June 6th, 2010 · Uncategorized

I admit it: All of the eleven books and numerous short stories I’ve written and published so far can only really be classified as “crime fiction.” For the most part, crime and mystery is what I grew up reading, so it’s only natural that this is what I most enjoy writing. By any honest definition, I’m a “genre” writer.

Many people in my profession would say I should treat this fact like a dirty little secret. Or, at the very least, I should be discreet about it. Because the word “genre” kills. It kills credibility, it kills book sales, it kills any chance a writer might have of winning the most prestigious literary awards. To some folks, “genre” is just shorthand for “brain candy,” and no amount of reasonable argument on your part will ever change their minds.

Because, let’s face it, a lot of genre fiction is crap. There, I’ve said it.

Ironically, though, I don’t think it’s the general quality of genre writing that haters find so objectionable. It’s the mere fact that genre fiction seeks to entertain more then anything else. The genre author’s great crime is a lack of ambition; we don’t aim high enough. If we were really trying, if we held our art in the proper esteem, we wouldn’t much give a damn how much “fun” our work is to read. What we’d care about is how deeply affected it leaves every reader, how much effort it takes to absorb and properly comprehend. “Real” fiction doesn’t go down easy; it burns and catches in the throat, then sits at the bottom of the belly where, over time, it can be fully digested.

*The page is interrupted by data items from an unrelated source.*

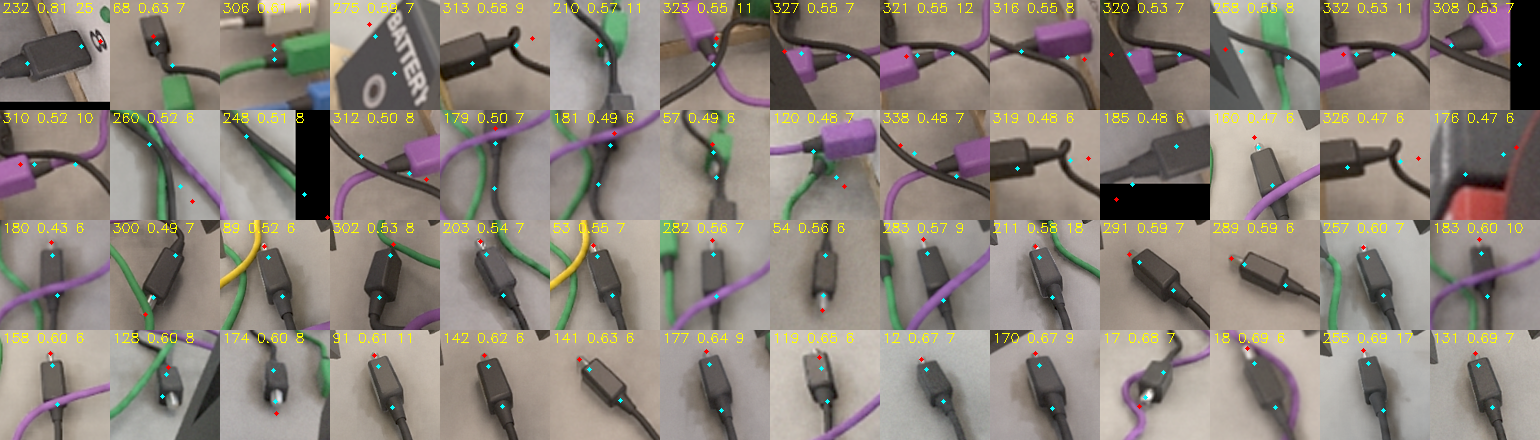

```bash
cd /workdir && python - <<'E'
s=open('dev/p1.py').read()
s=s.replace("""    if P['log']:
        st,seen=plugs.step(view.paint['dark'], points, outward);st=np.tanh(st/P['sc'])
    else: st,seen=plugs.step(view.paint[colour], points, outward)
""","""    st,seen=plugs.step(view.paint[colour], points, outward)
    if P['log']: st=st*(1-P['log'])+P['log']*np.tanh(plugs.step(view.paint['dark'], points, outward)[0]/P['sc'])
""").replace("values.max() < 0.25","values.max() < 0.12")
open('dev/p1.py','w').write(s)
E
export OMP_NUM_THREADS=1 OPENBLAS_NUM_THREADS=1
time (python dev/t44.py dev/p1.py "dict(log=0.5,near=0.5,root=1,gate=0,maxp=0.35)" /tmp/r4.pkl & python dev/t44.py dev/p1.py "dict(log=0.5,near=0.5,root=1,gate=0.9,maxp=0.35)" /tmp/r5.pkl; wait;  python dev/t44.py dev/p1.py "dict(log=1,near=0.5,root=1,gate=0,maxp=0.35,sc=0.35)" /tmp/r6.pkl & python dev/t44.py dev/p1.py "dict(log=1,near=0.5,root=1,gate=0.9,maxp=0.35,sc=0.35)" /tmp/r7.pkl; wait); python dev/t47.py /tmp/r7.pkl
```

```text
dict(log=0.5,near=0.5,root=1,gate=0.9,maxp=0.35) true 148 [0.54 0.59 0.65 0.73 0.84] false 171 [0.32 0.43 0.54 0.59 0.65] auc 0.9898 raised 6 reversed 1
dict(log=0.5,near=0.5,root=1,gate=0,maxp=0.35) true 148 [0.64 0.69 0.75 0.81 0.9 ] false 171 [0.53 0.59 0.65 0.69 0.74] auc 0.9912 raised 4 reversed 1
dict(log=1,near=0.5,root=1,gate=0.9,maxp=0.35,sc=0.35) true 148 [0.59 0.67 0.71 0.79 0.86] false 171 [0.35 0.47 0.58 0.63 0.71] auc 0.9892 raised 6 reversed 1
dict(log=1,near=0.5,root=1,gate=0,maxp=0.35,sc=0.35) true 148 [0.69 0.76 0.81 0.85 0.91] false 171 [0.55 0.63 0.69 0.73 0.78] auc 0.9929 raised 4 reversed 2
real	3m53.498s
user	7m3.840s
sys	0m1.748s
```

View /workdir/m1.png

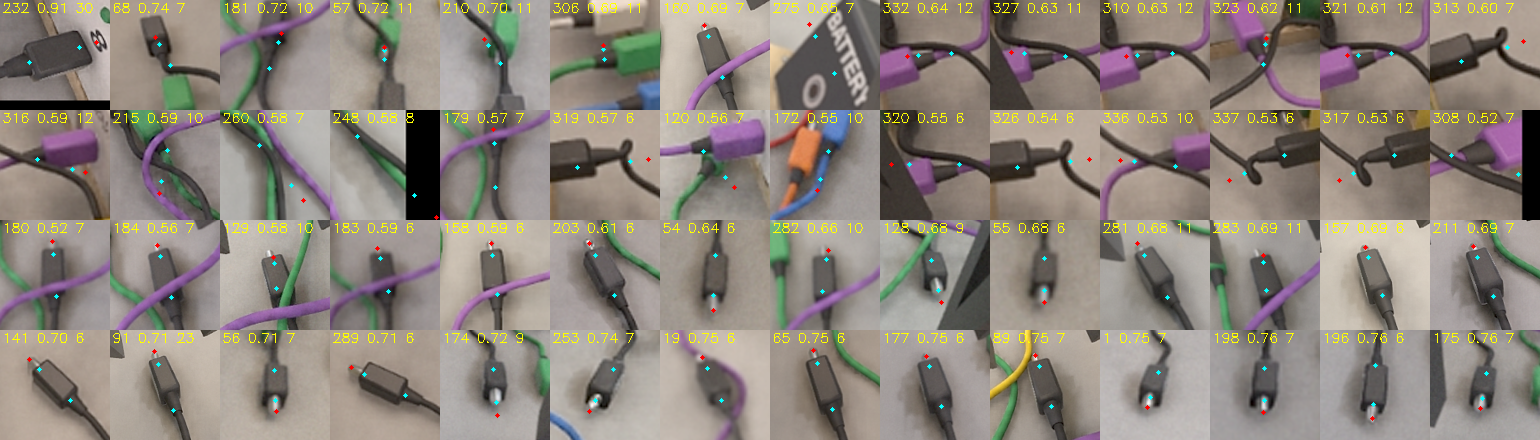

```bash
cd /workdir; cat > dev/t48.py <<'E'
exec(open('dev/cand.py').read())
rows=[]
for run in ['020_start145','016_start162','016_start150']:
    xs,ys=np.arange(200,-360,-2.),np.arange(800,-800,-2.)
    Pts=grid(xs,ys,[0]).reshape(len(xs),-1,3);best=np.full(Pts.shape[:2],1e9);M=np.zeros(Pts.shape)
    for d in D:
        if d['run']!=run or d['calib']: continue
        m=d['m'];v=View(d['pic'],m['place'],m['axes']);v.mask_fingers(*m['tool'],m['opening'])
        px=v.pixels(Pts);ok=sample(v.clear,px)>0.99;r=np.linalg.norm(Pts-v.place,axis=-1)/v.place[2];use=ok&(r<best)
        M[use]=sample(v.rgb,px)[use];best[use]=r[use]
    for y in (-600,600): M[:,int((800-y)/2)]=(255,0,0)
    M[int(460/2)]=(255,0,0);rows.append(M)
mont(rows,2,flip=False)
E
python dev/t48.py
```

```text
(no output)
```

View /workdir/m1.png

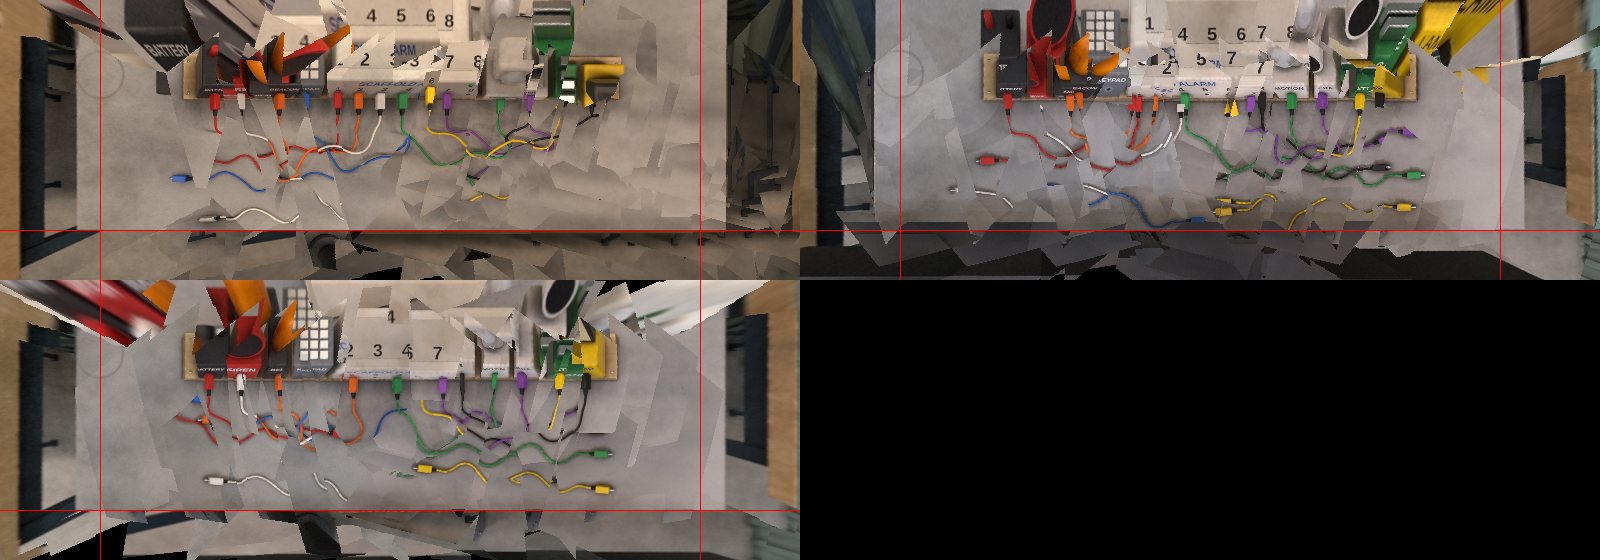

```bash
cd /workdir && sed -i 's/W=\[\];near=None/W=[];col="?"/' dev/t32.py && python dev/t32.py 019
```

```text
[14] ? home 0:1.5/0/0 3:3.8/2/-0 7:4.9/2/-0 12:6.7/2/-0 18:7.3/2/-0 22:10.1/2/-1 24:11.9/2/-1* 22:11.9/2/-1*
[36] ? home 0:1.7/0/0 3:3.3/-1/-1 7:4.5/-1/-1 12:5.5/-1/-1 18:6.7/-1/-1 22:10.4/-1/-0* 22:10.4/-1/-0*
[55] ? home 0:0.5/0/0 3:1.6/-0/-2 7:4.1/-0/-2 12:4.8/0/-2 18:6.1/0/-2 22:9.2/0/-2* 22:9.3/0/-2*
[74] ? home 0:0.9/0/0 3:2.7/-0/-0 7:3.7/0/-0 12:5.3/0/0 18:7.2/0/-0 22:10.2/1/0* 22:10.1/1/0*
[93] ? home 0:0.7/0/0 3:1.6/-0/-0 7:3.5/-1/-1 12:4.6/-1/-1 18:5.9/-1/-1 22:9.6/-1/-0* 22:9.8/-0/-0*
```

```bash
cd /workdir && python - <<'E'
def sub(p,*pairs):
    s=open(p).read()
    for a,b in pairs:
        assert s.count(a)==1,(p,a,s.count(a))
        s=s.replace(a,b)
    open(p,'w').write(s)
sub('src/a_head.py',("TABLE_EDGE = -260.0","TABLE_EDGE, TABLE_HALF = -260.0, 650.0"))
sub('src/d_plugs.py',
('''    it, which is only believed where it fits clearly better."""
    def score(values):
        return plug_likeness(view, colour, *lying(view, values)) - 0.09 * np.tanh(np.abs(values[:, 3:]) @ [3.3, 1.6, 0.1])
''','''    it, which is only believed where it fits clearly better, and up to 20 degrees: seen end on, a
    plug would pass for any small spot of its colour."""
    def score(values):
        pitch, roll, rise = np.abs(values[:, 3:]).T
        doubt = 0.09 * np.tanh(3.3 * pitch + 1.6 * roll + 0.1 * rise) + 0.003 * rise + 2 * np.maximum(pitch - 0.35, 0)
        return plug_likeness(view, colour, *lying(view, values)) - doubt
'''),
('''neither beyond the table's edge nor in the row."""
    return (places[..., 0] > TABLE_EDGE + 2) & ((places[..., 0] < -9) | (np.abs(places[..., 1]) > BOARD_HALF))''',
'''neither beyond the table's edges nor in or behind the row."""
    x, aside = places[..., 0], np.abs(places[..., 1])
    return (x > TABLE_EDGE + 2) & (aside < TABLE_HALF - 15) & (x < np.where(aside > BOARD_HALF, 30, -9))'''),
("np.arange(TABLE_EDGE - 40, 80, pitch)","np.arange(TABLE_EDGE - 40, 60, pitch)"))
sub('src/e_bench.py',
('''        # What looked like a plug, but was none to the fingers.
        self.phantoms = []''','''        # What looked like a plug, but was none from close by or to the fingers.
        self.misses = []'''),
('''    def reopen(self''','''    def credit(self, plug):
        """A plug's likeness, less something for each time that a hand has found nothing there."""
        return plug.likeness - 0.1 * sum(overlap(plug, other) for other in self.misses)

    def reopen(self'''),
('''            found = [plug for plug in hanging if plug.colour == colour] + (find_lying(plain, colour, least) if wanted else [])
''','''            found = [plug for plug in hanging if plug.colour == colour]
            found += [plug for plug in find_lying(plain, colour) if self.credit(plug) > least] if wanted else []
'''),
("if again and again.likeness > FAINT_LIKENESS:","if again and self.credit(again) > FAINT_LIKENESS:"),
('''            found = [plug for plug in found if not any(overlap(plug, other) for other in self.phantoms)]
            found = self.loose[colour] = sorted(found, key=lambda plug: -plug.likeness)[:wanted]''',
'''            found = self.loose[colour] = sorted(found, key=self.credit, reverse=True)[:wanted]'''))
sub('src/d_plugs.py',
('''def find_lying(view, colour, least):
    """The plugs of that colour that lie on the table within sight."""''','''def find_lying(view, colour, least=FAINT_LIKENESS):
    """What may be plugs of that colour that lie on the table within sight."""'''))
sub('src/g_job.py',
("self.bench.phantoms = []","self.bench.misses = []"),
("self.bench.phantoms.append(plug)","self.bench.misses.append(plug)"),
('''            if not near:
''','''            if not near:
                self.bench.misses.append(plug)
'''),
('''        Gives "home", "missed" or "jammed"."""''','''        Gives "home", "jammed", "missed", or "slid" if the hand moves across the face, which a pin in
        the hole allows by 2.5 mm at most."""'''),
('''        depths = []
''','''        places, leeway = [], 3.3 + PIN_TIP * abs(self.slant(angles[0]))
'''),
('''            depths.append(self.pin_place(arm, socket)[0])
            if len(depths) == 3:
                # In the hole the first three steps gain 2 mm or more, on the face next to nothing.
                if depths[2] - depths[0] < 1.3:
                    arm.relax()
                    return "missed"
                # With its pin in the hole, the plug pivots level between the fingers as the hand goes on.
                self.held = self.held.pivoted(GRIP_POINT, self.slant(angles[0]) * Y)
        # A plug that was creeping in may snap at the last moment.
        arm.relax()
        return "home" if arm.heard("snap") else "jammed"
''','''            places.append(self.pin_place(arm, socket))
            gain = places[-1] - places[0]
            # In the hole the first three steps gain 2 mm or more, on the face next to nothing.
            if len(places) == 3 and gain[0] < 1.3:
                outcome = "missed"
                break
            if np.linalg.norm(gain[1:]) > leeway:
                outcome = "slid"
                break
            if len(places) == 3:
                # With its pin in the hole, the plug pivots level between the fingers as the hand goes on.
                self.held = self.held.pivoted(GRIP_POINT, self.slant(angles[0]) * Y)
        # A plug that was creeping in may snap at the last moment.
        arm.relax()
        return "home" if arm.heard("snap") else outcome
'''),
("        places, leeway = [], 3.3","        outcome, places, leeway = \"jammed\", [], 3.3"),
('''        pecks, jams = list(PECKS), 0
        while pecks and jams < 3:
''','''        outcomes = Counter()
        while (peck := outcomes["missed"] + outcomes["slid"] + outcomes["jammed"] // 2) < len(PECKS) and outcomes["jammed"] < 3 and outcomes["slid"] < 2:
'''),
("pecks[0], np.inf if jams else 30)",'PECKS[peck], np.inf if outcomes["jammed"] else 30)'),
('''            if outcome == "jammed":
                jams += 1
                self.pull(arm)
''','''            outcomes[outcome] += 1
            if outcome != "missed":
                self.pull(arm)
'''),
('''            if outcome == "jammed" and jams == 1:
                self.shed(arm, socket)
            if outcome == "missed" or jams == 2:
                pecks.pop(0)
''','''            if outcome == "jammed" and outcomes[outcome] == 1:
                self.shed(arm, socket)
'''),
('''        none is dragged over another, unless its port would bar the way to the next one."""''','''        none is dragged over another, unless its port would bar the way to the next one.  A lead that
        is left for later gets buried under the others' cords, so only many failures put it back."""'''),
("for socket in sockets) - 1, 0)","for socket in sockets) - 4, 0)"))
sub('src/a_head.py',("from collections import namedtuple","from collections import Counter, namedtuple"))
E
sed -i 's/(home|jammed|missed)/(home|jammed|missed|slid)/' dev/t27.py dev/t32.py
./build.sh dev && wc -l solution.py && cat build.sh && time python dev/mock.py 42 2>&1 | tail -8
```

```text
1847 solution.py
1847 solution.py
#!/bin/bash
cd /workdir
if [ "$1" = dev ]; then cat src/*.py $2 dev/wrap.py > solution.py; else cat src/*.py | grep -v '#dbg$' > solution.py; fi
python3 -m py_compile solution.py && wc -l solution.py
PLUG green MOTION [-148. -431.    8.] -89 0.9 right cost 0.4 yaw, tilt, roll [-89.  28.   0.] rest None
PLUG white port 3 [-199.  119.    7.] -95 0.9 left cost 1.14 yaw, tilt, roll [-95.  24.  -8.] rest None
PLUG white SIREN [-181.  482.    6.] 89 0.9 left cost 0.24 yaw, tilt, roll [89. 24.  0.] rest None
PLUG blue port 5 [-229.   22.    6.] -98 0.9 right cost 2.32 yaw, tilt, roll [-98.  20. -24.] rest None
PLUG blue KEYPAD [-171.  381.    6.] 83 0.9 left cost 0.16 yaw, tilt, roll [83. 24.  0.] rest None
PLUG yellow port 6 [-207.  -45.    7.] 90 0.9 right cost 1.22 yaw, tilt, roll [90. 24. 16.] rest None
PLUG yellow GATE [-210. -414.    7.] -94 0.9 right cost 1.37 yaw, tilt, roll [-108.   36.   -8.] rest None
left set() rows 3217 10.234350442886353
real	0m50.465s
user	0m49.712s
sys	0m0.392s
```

Needless to say, this is a very myopic viewpoint that lumps immensely talented writers like James Lee Burke and Martin Cruz Smith into the same gene pool as Grandy Pike, Jr., author of the Pioneer Spring Water Delivery Guy mystery series, and C.C. Hurpington, the writer behind the Optometrists of America’s Cornea Award-winning thriller, EYE THE JURY. It’s a ludicrous generalization that does insult to the many great writers whose work within genre could easily measure up to that of most authors working outside of it. It’s like saying Count Basie and Lawrence Welk were equally insignificant because they were both just bandleaders.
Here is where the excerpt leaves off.